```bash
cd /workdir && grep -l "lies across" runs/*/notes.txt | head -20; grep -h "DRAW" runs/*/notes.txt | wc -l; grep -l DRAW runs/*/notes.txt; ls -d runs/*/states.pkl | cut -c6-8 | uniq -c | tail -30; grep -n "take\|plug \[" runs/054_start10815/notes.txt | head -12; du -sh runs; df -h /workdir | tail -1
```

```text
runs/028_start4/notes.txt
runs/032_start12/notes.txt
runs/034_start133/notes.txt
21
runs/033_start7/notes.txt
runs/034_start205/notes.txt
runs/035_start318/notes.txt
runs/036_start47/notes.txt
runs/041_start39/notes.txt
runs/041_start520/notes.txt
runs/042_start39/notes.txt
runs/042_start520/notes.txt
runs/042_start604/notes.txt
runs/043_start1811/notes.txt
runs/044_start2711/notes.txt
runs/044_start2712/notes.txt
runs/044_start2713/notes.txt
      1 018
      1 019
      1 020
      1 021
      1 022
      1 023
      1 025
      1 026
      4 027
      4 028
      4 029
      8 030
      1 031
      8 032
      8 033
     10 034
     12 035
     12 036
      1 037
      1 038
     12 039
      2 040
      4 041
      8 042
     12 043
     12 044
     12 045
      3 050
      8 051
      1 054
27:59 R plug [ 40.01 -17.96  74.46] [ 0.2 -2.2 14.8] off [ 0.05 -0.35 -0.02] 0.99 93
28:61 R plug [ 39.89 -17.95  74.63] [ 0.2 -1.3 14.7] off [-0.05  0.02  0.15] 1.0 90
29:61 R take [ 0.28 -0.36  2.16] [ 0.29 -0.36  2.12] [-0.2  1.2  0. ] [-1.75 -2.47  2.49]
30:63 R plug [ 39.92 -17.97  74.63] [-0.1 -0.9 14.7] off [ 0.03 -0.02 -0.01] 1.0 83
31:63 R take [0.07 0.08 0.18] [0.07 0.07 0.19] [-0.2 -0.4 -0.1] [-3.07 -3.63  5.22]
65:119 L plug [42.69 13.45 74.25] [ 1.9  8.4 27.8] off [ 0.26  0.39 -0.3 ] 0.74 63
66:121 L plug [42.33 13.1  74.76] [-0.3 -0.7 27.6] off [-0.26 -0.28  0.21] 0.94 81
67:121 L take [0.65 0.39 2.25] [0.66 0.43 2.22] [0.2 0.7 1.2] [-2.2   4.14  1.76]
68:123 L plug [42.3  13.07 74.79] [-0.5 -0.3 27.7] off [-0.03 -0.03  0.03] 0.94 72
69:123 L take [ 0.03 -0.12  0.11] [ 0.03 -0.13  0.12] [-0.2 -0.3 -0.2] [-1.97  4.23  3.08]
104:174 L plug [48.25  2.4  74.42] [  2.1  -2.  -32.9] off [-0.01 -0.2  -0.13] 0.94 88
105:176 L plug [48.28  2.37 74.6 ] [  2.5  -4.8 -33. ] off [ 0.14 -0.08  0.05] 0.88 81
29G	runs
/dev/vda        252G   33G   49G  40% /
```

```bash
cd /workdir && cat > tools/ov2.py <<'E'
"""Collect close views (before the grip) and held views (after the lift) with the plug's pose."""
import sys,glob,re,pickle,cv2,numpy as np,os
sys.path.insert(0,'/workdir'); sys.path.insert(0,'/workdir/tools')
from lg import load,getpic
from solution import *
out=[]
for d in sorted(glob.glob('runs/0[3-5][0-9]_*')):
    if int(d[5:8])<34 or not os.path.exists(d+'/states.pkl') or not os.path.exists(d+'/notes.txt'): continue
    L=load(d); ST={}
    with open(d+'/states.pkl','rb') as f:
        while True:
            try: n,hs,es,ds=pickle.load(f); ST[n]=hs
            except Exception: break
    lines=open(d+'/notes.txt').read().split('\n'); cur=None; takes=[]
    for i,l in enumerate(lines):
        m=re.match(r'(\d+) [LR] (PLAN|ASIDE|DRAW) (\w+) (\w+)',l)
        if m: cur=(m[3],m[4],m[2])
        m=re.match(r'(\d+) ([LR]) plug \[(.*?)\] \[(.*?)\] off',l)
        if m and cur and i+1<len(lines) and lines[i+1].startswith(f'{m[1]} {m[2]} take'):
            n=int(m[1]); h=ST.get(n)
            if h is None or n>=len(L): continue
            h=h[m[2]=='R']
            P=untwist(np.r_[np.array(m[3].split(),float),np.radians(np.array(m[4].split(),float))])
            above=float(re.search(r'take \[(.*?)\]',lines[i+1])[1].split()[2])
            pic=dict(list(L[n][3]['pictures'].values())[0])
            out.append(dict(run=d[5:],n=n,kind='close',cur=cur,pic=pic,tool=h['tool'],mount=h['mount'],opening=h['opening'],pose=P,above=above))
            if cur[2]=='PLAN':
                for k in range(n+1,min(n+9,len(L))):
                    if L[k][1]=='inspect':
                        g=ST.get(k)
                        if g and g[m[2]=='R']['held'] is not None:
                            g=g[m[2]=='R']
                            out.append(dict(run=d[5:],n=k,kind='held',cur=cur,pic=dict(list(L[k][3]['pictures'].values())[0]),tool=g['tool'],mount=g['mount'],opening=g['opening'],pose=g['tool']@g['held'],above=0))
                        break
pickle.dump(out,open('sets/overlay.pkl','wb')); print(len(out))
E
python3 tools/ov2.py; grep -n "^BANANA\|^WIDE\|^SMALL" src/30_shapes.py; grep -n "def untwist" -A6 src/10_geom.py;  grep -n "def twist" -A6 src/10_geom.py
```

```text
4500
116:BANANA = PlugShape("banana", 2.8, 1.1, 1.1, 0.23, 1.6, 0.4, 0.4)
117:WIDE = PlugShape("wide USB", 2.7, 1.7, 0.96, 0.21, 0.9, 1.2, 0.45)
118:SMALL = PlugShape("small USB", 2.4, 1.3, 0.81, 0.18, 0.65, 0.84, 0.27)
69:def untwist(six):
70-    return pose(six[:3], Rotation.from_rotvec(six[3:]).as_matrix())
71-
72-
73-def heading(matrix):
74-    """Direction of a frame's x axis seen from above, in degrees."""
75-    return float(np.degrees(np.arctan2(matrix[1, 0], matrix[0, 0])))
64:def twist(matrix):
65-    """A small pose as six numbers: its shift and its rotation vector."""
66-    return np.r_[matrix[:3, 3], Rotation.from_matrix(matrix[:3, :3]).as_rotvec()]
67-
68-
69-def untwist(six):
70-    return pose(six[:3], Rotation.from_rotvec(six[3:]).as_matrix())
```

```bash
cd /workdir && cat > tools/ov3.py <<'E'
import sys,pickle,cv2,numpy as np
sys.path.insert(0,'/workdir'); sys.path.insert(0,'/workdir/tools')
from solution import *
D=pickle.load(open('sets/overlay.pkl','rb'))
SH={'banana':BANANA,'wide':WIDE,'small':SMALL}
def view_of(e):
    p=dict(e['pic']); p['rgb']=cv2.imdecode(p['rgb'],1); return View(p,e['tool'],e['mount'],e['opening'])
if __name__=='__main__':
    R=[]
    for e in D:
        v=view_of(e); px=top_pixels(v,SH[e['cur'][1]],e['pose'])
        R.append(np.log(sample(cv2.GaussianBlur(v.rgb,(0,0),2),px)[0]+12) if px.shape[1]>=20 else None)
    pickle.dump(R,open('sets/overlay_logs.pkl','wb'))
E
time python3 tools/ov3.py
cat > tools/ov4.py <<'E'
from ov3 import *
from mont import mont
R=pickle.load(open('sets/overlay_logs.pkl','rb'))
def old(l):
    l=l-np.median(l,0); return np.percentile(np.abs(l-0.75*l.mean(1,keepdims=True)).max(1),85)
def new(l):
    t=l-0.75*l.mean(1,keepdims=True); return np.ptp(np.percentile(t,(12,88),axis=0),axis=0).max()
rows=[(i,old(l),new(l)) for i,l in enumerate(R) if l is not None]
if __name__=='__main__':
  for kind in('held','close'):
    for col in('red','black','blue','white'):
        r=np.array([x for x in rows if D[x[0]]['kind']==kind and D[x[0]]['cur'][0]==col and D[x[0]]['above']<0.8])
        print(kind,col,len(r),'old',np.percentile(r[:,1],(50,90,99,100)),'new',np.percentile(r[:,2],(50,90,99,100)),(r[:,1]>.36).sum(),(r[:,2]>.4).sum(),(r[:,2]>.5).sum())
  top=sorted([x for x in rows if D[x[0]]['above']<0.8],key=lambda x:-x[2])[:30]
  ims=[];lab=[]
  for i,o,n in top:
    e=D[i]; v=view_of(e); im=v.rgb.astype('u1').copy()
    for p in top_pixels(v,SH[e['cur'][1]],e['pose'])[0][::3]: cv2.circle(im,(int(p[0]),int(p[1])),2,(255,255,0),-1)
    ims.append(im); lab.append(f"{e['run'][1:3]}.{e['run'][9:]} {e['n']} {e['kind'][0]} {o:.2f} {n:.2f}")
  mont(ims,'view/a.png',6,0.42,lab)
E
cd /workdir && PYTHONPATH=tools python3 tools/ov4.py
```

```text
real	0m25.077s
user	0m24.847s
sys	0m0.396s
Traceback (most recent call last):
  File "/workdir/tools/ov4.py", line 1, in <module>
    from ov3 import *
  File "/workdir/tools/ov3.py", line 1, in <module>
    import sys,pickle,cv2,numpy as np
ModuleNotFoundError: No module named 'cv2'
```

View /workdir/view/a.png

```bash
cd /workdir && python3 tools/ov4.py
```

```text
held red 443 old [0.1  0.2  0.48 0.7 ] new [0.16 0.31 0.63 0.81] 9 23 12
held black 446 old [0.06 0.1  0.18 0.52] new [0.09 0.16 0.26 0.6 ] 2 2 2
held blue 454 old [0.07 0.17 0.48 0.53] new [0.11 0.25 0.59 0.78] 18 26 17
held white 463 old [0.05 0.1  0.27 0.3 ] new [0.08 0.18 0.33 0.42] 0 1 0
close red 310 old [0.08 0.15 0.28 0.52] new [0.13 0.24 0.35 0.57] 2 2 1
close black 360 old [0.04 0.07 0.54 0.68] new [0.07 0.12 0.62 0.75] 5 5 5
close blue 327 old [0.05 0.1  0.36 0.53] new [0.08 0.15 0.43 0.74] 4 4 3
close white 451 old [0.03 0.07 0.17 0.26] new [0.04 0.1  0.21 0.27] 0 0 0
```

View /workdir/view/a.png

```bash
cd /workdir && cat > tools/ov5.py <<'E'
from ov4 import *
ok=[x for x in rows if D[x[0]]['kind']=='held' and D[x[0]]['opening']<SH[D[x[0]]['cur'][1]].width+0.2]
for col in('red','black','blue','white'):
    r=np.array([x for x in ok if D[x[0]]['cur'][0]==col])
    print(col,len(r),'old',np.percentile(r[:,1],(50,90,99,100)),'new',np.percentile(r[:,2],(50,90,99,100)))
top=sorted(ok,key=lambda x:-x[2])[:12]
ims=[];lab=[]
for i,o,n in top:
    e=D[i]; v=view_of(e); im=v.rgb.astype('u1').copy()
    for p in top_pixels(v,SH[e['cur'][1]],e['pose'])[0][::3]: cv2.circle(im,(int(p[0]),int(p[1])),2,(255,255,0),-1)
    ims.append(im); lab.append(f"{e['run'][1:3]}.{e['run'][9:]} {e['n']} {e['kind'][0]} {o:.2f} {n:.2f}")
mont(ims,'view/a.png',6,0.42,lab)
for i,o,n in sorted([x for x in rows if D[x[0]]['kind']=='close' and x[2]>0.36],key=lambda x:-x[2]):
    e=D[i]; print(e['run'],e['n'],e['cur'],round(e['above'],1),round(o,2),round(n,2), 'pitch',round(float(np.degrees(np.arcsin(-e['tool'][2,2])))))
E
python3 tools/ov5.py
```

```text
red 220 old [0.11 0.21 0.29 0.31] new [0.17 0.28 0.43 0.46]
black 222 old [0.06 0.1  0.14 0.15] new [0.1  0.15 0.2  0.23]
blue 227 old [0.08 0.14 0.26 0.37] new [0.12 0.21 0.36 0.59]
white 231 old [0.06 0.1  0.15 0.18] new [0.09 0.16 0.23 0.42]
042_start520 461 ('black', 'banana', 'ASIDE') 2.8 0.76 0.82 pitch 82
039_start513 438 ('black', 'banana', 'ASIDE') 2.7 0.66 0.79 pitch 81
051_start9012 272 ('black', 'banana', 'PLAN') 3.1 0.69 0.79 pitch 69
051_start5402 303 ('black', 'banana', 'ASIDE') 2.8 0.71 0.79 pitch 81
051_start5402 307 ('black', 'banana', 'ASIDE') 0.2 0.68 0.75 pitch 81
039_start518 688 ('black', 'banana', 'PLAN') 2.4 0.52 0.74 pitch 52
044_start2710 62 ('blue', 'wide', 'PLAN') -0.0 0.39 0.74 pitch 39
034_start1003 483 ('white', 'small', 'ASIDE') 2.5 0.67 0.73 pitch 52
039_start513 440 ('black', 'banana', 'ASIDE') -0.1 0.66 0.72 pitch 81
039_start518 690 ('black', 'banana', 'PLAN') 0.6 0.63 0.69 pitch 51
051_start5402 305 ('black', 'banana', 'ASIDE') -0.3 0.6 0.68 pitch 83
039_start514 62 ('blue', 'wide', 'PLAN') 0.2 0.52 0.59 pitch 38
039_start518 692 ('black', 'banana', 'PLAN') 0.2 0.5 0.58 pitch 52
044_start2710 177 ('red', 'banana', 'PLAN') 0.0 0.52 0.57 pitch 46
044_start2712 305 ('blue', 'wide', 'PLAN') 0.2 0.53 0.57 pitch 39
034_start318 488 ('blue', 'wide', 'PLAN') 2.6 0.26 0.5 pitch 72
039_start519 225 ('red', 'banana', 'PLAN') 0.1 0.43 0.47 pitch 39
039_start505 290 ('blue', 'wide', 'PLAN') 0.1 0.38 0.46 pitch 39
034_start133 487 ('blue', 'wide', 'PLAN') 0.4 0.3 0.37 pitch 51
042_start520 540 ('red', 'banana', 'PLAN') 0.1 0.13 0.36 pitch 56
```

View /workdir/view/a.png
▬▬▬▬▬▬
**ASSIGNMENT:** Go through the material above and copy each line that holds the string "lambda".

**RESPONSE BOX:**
  top=sorted([x for x in rows if D[x[0]]['above']<0.8],key=lambda x:-x[2])[:30]
top=sorted(ok,key=lambda x:-x[2])[:12]
for i,o,n in sorted([x for x in rows if D[x[0]]['kind']=='close' and x[2]>0.36],key=lambda x:-x[2]):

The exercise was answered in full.